LAKSHADWEEP: A SMART CHOICE
- The choice of Lakshadweep for the FONOP doesn’t seem incidental.
- Hence, naval operation in the waters off Lakshadweep, where maritime boundaries are more settled than the Andaman and Nicobar Islands (where straight baselines on the Western edge of the islands have in the past raised uncomfortable questions), was a smart move.
- The idea, ostensibly, was to signal to China that the U.S. Navy is committed to uphold the rules-based order in the waters of opponents and partners alike.
- It even allowed that Indian officials to ignore the operation.
- The error occurred only when, U.S. 7th Fleet released a press statement that set the issue ablaze.
BRIDGING THE DIVIDE
- There are lessons for both India and the U.S. from happening in Lakshadweep.
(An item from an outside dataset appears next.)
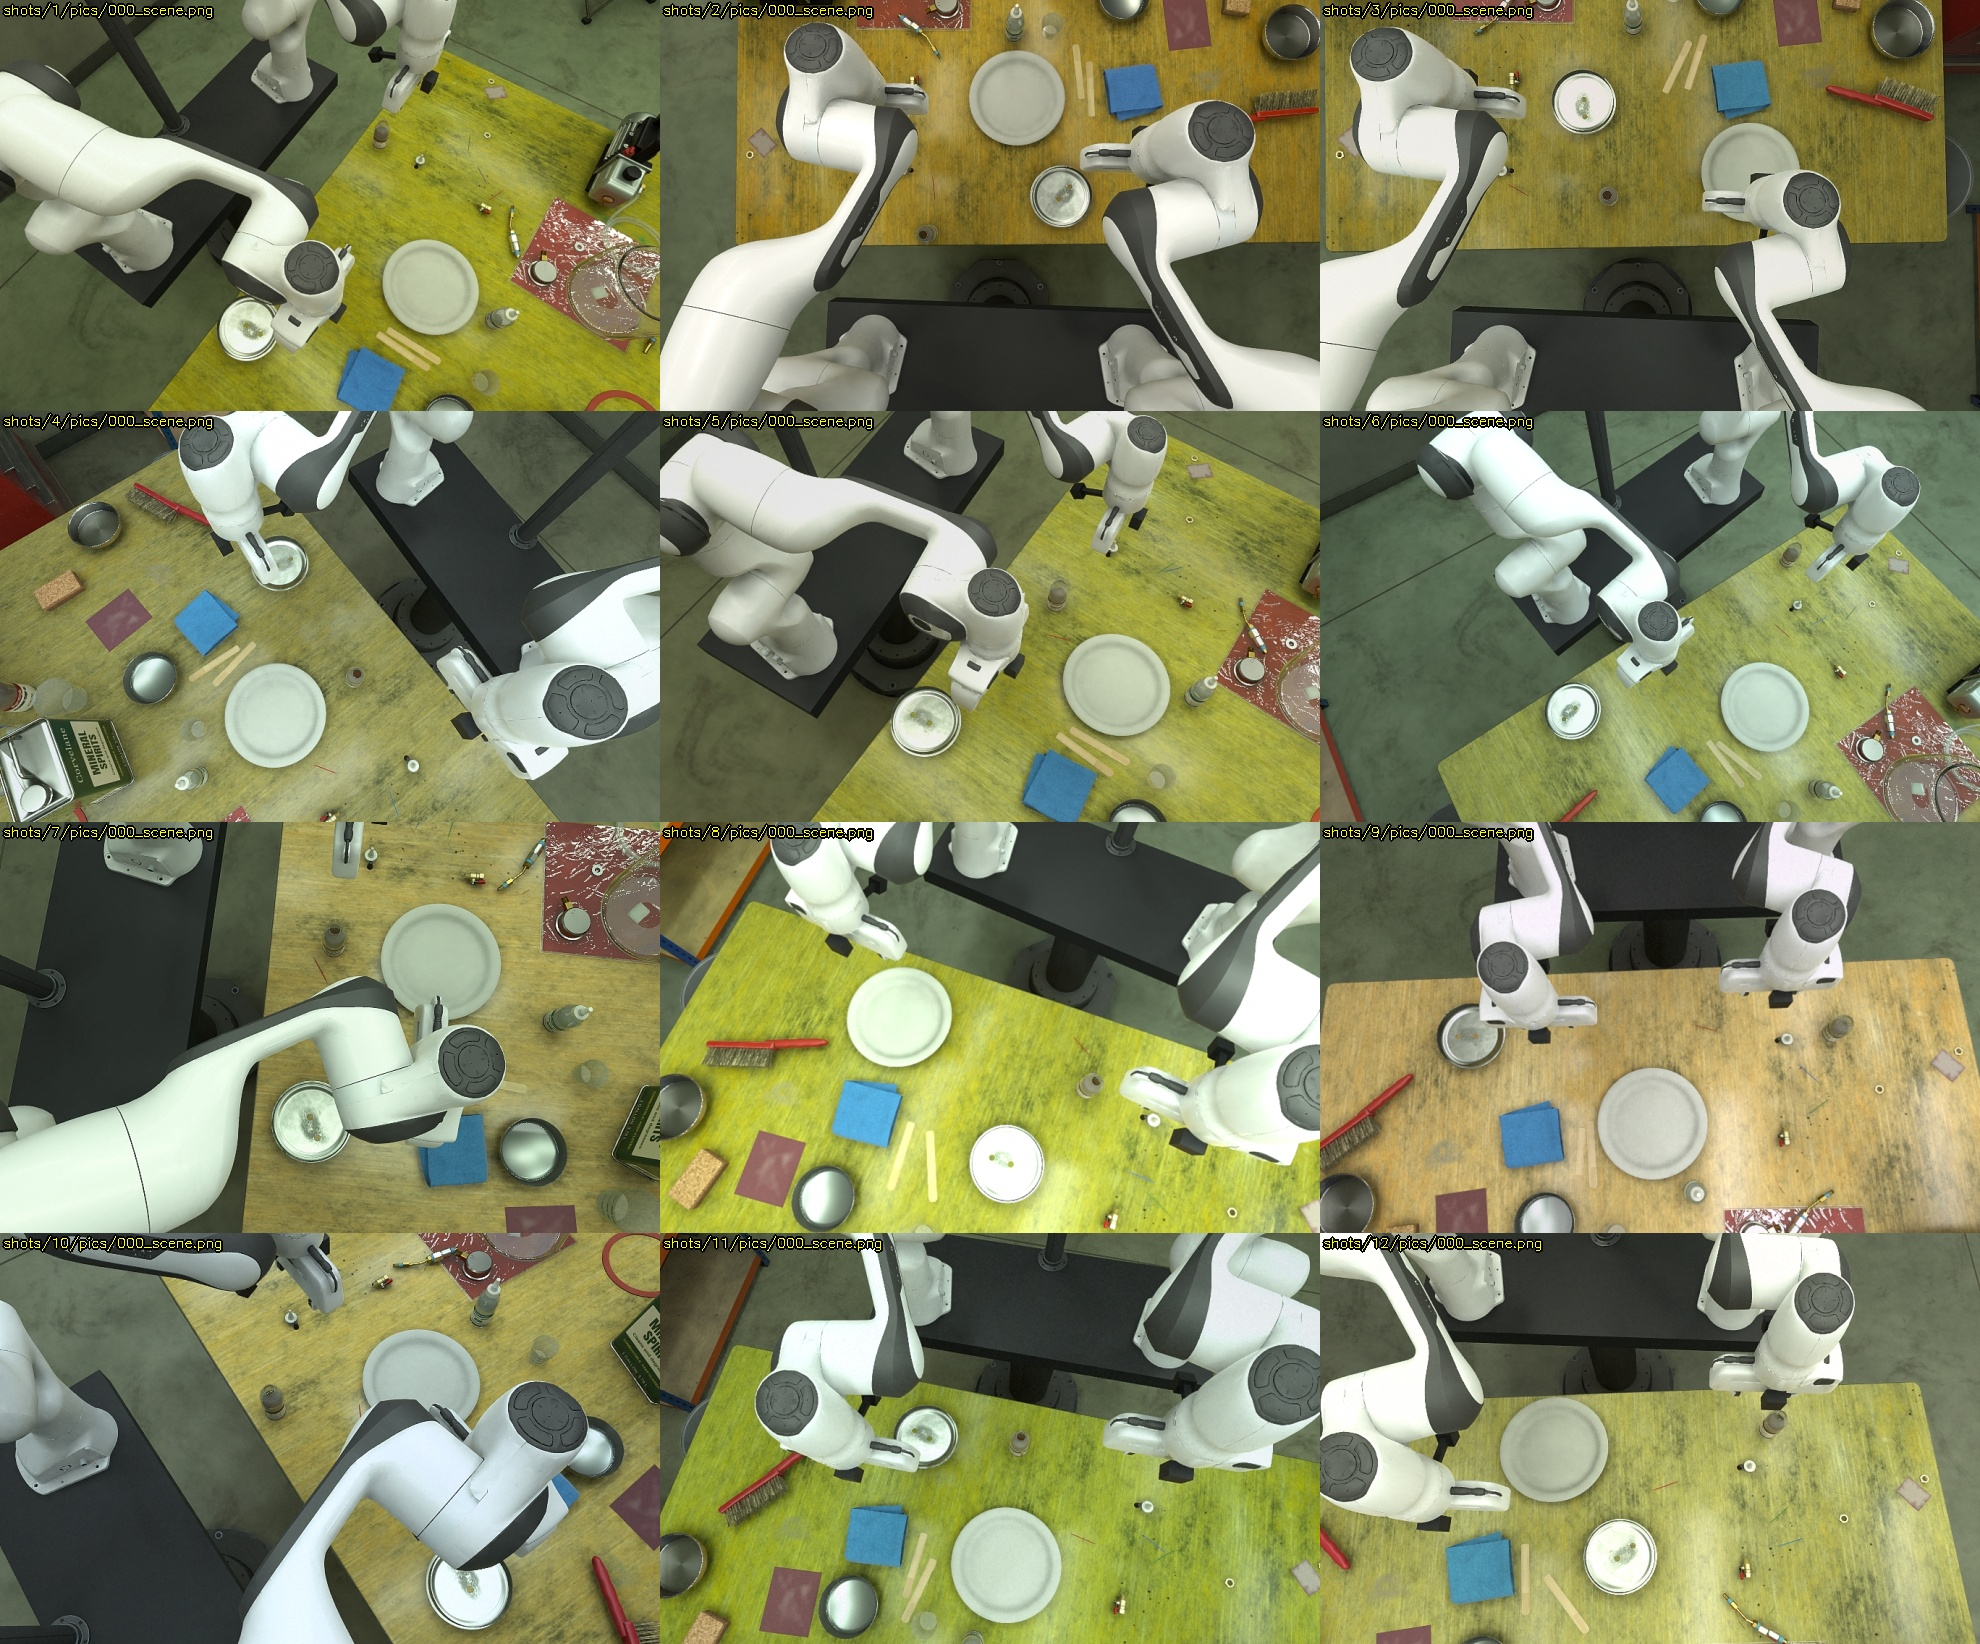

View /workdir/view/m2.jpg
- The U.S. must recognise that FONOPs have implications for New Delhi that go beyond the infringement of Indian jurisdiction in the near seas.
- Such operations normalise military activism close to India’s island territories that remain vulnerable to incursions by foreign warships.
- It also encourages other regional navies to violate India’s domestic regulations in the waters surrounding the Andaman and Nicobar Islands.
- Further, U.S. such actions on the subject isn’t acceptable as Washington is yet to ratify the UNCLOS.
- New Delhi too, must rethink its stand on freedom of navigation in the EEZs.
- It isn’t enough for Indian officials and commentators to say U.S. FONOPs are an act of impropriety. The reality is that India’s domestic regulation is worryingly out of sync with international law.
- India’s declaration of straight baselines delineating zones around the Andaman and Nicobar Islands (on the Western edge), in particular, is a discrepancy that cannot be explained as a minor departure from the provisions of the UNCLOS.
The U.S. Navy sail through the waters off Lakshadweep highlights a gap in the Indian and American perception of navigational freedoms, complicating an already complex domain of international maritime law. Yet it is not the betrayal of a friend that many have sought to portray the FONOP to be.